H. ist in diesem Prozess nicht Angeklagter, sondern "Beschuldigter". Was nach einer juristischen Spitzfindigkeit klingt, ist entscheidend. Denn die Staatsanwaltschaft geht davon aus, dass H. an einer wahnhaften Störung leidet und daher nicht schuldfähig ist. Ihm droht keine bloße Verurteilung wegen Körperverletzung, sondern die dauerhafte Unterbringung in einem psychiatrischen Krankenhaus. In einer solchen Einrichtung befindet er sich bereits seit seiner Festnahme im vergangenen Mai. H. sei eine Gefahr für die Allgemeinheit, sagt der Staatsanwalt.

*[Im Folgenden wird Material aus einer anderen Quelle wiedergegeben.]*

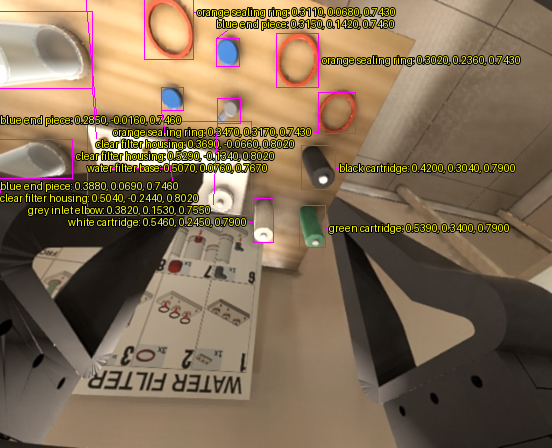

Beruf? "Widerstandskämpfer"
Zu Beginn der Verhandlung fragt Richter Johannes Schwake die persönlichen Daten des Beschuldigten ab. Nach seinem Beruf gefragt sagt H., er sei Ex-Hausverwalter, Ex-Modernisierer und Ex-Sänger. Und: Widerstandskampfer, seit 50 Jahren. H. hat ein LinkedIn-Profil, in dem er sich als "Widerständler gegen Nazideutschland" bezeichnet.
"Sie haben also keinen Job", sagt der Richter, was H. erzürnt. Was H.s Nationalität sei, will der Richter wissen. Er habe weder Ausweis noch Staatsangehörigkeit, antwortet er. Als der Richter darauf hinweist, dass H. laut den Akten Deutscher sei, sagt dieser: "Ich sehe mich nicht als Bürger dieses Drecksstaates."
Gut anderthalb Stunden darf H. sich dann zu den Vorwürfen äußern. Doch er holt weiter aus, trägt seitenweise handgeschriebenen Text vor, gegliedert in mehr als 20 Unterpunkte. H. erzählt die Geschichte eines Mannes, der davon überzeugt ist, dass die ganze Welt sich gegen ihn verschworen hat, seine Brüder, die Politik, das System. "Auch als Sänger wurde ich nie gefördert", sagt er.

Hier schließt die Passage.